Aretini pronti a perdere amici, parenti e congiuntivi pur di difendere candidati che probabilmente non li riconoscerebbero nemmeno al bar
Ad Arezzo il confronto politico è ufficialmente entrato nella sua fase più evoluta: cinquantenni che si insultano su Facebook con la maturità emotiva di due galli davanti al mangime.
Le elezioni comunali stanno infatti regalando scene meravigliose: vicini che non si salutano più, ex compagni di scuola che si mandano a fanculo nei commenti e cittadini pronti alla guerra civile perché qualcuno ha osato mettere “Mi piace” al candidato sbagliato.
Il tutto accompagnato dal massacro sistematico della lingua italiana.
Acca messe a caso come coriandoli, congiuntivi assassinati in pieno giorno, pronomi sparati nel mucchio come al luna park.
La grammatica, del resto, è ormai considerata una pericolosa deriva elitaria.
Il livello medio del dibattito è questo:
“zecche rosse”,
“fascisti”,
“comunisti di merda”,
“venduti”,
“buffoni”,
“analfabeti”,
“vergogna”.
Manca solo qualcuno che invochi il duello medievale in Piazza Grande con le mazze ferrate e poi abbiamo completato il programma elettorale.
Il punto più affascinante è che molti si stanno scannando con feroce passione per difendere politici che, nella migliore delle ipotesi, non saprebbero riconoscerli nemmeno se gli pestassero un piede al mercato.

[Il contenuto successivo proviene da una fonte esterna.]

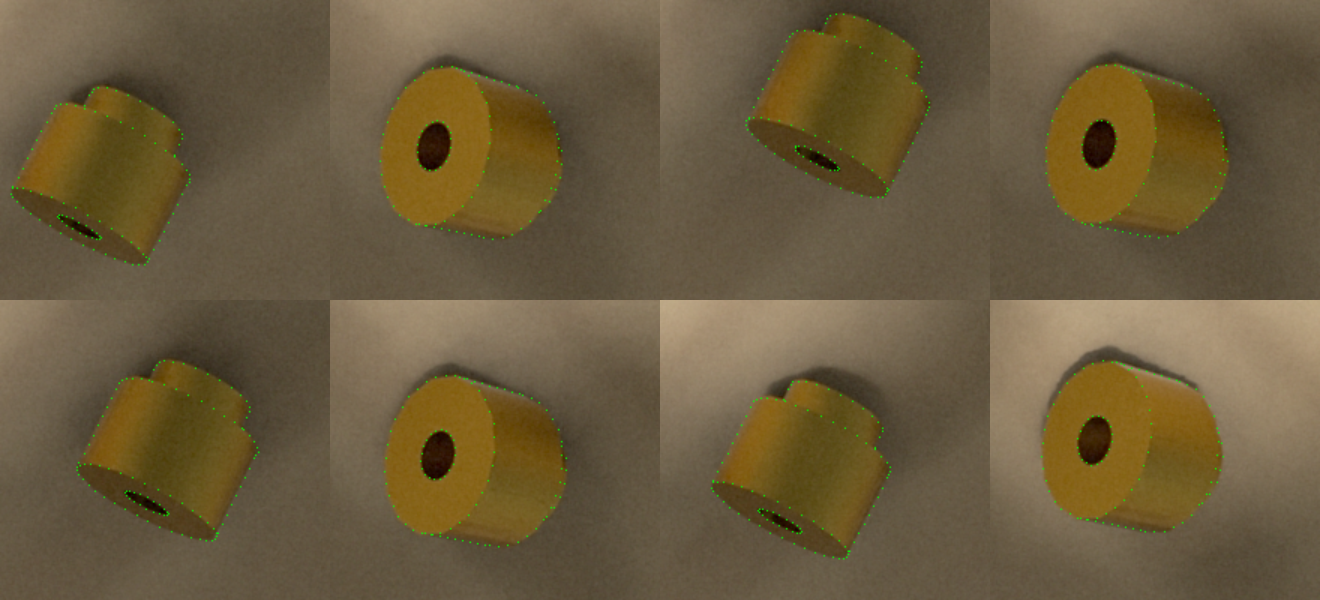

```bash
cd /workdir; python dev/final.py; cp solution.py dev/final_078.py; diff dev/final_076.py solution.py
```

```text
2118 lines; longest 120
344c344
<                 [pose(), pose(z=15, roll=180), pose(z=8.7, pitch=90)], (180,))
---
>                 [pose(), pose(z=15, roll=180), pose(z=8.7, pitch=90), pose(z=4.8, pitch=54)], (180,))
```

Eppure eccoli lì: tastiera infuocata, caps lock inserito e pressione sanguigna a 240, pronti a trasformare le elezioni comunali di Arezzo nella Guerra del Peloponneso… per decidere chi rifarà i marciapiedi.
Naturalmente la politica questa dinamica la conosce benissimo.
Anzi: spesso la alimenta.
Perché una tifoseria arrabbiata rende più di un elettore ragionante.
Molto meglio avere ultras digitali che cittadini lucidi.
E così ogni post diventa un’arena romana:
chi urla di più vince,
chi ragiona perde,
chi prova a fare un discorso normale viene trattato come un infiltrato della NATO.
Intanto i social aretini assomigliano sempre più a una gigantesca riunione di condominio finita male.
Con una differenza: nelle riunioni vere almeno qualcuno porta i cantucci.
La cosa davvero triste non è nemmeno la cattiveria.
È l’orgoglio con cui certa gente esibisce la propria aggressività come fosse un titolo di studio.
Perché avere idee diverse è normale.
Trasformarsi in cani da combattimento da tastiera per le comunali di Arezzo un po’ meno.
Anche perché, passata l’elezione, il vicino col manifesto diverso resterà sempre il vicino.